6

Оказавшись в залах дворца в окружении людей, Тристан, к своему ужасу, понял, что его считают героем.

— Только ни о чем у нее не спрашивайте! Никаких вопросов! — поспешил он предупредить всех. — Это может стоить ей рассудка.

Его послушались, но какими же удивленными глазами смотрели все на Марину!

Вид у нее был самый жалкий. Маленькая, продрогшая, растрепанная, в мятой ночной рубашке с пятнами крови, голова втянута в печи, лицо искажено страданием. Марина двигалась, как призрак, не замечая никого вокруг.

Наконец они подошли к Хильдегард, она встала с дивана, на котором лежала вконец обессиленная после поисков дочери. Стараясь сдержать слезы, Хильдегард обняла дочь.

— Дайте волю слезам, Ваше Высочество, не надо сдерживаться, — быстро сказал доктор. — Вам вредно делать над собой усилие.

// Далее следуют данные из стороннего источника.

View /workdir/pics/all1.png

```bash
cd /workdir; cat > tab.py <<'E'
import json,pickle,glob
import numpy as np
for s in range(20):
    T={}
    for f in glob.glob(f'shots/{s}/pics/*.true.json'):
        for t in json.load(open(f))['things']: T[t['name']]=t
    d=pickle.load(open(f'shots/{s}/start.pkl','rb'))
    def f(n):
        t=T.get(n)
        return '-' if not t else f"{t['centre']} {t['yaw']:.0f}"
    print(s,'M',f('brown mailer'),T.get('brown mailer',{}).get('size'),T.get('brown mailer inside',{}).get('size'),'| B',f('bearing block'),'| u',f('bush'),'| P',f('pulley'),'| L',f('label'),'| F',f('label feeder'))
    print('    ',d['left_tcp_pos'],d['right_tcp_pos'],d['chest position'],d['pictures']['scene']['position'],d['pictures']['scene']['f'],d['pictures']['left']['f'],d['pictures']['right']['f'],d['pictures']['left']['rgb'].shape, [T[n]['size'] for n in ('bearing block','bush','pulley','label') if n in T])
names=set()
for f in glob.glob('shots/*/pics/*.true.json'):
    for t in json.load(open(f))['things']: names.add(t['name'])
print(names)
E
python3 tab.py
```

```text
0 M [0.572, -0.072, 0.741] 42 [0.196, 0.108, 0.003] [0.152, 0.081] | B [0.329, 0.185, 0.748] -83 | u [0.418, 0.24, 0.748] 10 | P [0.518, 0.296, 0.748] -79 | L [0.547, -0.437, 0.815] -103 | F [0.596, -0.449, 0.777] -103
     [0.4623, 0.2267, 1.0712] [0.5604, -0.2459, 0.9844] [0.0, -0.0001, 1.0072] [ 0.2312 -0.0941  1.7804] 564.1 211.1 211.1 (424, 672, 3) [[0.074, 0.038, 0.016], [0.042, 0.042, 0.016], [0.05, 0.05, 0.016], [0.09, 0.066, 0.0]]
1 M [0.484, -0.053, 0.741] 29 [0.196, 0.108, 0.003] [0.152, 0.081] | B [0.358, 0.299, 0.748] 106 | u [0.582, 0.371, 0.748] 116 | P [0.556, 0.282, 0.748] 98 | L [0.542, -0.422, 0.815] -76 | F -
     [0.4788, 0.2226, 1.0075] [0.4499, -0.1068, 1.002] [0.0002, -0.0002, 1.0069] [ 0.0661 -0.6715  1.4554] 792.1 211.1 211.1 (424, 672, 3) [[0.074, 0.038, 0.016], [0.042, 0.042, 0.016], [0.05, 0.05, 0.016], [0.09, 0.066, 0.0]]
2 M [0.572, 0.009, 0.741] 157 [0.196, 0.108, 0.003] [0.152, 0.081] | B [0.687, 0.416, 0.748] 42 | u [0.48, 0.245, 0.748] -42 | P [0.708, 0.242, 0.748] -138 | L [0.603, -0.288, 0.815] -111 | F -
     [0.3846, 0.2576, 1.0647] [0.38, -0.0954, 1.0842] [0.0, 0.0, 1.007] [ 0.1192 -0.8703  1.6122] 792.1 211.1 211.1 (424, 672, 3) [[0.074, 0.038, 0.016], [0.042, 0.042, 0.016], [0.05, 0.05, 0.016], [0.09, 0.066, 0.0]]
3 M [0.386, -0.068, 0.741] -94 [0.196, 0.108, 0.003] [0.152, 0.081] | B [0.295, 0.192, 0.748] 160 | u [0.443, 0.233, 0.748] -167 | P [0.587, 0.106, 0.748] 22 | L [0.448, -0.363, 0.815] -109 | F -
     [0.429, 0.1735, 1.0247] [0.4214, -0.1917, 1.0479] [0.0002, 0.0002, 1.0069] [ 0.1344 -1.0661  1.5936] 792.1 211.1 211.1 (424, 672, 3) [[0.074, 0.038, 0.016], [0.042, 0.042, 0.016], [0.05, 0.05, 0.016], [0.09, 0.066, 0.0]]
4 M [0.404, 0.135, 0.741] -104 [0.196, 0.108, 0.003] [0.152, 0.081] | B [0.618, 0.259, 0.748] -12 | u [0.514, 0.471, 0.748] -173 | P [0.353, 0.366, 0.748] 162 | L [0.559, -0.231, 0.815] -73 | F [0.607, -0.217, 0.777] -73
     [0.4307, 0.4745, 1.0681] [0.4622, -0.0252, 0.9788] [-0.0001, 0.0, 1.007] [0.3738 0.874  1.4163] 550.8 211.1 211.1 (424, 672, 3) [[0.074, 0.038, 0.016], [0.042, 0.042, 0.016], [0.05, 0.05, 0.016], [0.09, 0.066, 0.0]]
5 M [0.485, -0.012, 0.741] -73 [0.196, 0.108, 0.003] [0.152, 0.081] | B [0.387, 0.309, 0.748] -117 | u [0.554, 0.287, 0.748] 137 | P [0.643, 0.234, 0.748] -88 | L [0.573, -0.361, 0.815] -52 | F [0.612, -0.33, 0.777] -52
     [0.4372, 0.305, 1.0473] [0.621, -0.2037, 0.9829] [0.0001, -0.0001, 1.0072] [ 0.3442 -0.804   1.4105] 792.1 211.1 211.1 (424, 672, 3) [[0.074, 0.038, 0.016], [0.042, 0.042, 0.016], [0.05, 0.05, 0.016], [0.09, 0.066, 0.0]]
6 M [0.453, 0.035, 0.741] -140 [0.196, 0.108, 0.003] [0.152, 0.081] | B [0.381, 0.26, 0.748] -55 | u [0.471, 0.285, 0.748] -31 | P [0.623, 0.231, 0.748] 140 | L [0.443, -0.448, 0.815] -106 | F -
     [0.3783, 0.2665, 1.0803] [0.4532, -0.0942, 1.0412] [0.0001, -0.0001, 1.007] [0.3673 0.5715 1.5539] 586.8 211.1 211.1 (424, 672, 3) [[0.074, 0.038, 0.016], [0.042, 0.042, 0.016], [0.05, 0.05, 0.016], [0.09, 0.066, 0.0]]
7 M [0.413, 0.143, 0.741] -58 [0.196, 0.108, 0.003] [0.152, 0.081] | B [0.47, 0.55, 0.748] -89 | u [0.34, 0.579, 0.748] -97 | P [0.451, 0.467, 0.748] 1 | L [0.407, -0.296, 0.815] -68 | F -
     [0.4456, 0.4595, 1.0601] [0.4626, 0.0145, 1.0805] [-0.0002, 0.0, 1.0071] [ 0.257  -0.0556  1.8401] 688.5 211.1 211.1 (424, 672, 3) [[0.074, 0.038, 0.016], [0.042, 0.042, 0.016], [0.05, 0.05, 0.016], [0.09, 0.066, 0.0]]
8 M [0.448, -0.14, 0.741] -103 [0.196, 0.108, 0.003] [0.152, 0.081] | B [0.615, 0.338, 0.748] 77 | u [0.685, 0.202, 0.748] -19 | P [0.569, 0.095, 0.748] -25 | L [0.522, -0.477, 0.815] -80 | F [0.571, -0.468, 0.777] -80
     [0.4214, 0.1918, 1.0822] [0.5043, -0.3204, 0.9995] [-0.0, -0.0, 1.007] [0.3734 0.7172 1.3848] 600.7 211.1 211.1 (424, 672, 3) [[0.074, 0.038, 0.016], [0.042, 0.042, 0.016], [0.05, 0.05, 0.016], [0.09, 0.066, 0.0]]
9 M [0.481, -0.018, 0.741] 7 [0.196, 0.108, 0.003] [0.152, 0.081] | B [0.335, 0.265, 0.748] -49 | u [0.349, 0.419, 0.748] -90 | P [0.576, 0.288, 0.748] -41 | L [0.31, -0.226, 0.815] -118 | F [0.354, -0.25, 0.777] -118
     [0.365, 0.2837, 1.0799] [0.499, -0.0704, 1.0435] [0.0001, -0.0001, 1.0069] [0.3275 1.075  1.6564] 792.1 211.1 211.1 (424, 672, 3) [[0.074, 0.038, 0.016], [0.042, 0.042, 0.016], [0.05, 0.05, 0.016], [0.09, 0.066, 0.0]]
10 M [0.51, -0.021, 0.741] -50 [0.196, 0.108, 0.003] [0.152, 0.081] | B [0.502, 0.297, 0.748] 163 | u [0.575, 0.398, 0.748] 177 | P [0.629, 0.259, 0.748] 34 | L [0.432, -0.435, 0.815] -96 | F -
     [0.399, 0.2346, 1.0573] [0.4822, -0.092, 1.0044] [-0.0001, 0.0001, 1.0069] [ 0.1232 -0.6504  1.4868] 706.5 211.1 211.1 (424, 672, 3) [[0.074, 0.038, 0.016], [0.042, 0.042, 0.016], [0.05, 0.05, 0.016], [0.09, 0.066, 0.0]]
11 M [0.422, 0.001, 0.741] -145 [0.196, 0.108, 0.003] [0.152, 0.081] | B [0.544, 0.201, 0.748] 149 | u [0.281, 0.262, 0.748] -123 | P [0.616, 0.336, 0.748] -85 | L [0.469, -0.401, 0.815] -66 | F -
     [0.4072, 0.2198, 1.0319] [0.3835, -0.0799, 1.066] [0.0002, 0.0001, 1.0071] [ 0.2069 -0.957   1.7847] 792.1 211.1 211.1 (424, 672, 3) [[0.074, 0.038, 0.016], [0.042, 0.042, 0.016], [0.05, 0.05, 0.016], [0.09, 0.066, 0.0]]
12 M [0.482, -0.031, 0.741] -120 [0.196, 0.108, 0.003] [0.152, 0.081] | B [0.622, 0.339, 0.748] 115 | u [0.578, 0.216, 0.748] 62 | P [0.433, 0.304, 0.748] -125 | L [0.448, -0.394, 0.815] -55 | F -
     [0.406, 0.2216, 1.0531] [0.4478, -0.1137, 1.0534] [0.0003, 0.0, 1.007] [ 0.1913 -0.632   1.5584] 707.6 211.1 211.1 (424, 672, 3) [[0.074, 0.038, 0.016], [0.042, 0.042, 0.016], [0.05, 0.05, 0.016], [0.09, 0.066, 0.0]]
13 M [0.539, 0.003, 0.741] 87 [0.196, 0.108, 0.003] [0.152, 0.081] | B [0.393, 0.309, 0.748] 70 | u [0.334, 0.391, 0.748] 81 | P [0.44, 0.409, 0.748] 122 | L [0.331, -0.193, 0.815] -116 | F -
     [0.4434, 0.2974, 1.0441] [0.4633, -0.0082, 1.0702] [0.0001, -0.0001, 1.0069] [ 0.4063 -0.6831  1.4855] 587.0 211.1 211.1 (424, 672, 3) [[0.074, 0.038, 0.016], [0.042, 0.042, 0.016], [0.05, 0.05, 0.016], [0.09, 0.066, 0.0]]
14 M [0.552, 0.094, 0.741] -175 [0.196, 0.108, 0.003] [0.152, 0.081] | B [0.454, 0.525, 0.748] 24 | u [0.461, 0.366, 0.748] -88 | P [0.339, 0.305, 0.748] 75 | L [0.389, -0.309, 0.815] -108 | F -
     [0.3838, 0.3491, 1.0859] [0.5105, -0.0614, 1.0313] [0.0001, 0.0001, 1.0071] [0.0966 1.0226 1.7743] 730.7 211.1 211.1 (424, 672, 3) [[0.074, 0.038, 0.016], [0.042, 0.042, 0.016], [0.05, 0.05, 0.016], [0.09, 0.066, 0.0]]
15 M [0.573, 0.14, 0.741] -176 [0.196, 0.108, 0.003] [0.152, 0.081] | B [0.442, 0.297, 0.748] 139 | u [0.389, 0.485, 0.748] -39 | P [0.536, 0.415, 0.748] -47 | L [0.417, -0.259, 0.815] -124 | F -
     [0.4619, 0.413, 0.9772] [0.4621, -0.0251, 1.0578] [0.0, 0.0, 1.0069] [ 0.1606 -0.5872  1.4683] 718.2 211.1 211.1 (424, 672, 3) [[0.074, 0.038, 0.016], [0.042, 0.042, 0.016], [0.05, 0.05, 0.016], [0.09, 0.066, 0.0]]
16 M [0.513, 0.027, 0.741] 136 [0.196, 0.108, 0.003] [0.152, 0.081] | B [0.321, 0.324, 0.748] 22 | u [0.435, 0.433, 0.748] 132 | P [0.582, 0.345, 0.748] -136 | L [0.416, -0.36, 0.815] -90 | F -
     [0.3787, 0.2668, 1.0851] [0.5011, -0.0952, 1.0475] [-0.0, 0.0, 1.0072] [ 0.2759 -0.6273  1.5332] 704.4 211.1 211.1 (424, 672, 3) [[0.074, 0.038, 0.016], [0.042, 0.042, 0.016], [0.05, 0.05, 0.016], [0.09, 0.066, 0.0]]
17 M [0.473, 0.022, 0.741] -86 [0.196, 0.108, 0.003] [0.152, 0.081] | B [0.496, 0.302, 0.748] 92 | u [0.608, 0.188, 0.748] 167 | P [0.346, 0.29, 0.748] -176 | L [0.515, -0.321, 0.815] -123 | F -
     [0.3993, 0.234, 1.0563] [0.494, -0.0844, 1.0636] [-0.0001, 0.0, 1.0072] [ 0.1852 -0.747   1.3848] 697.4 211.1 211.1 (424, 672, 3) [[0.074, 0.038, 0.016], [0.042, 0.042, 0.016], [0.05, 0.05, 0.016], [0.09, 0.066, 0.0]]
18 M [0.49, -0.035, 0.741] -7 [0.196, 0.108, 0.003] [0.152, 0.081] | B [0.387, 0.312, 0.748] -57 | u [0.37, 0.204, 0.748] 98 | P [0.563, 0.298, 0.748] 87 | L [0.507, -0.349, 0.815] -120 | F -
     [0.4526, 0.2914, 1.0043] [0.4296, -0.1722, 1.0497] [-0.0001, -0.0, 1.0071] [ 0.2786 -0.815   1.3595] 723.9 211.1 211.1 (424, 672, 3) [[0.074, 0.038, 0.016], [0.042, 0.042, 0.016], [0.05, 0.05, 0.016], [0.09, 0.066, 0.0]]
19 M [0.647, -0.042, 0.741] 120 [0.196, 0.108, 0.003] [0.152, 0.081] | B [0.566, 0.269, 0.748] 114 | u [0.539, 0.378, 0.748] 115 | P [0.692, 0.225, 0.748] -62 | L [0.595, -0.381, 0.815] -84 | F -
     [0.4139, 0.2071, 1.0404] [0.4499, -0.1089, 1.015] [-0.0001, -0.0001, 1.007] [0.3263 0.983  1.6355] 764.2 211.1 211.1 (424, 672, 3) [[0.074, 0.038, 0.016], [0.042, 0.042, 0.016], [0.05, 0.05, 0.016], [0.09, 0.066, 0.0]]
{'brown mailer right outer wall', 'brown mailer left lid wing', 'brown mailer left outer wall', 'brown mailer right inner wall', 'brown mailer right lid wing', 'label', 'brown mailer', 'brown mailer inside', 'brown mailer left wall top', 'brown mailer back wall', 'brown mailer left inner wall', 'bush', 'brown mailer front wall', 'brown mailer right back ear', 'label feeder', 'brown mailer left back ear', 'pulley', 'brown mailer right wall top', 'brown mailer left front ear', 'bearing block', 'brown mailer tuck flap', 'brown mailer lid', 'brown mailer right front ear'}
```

Только тогда Тристан понял, как серьезно больна Хильдегард. Она протянула ему руку, не выпуская Марину из объятий:

— Дорогой маркграф! Как мне отблагодарить вас?

На лице у Тристана появилась вымученная улыбка.

— Ваше Высочество, мне очень стыдно, но я бы сел, с вашего позволения, хотя вы сами и стоите, — сказал он. — Что-то ноги плохо держат меня.

— Ах, Боже мой, конечно! Стул маркграфу!

Тристан рухнул на стул, еще немного, и он бы упал на пол.

— Спасибо! Дело в том, что я плохо переношу высоту. У меня кружится голова, даже когда я встаю на стул.

— Тем больше доблести в вашем поступке, милый Тристан!

В ту минуту Тристан был почти готов с ней согласиться. Одна мысль о башне, на которую он только что поднимался, приводила его в содрогание.

Господи, не хватало, чтобы он сейчас потерял сознание! На глазах у герцогини и всех придворных! Какой позор!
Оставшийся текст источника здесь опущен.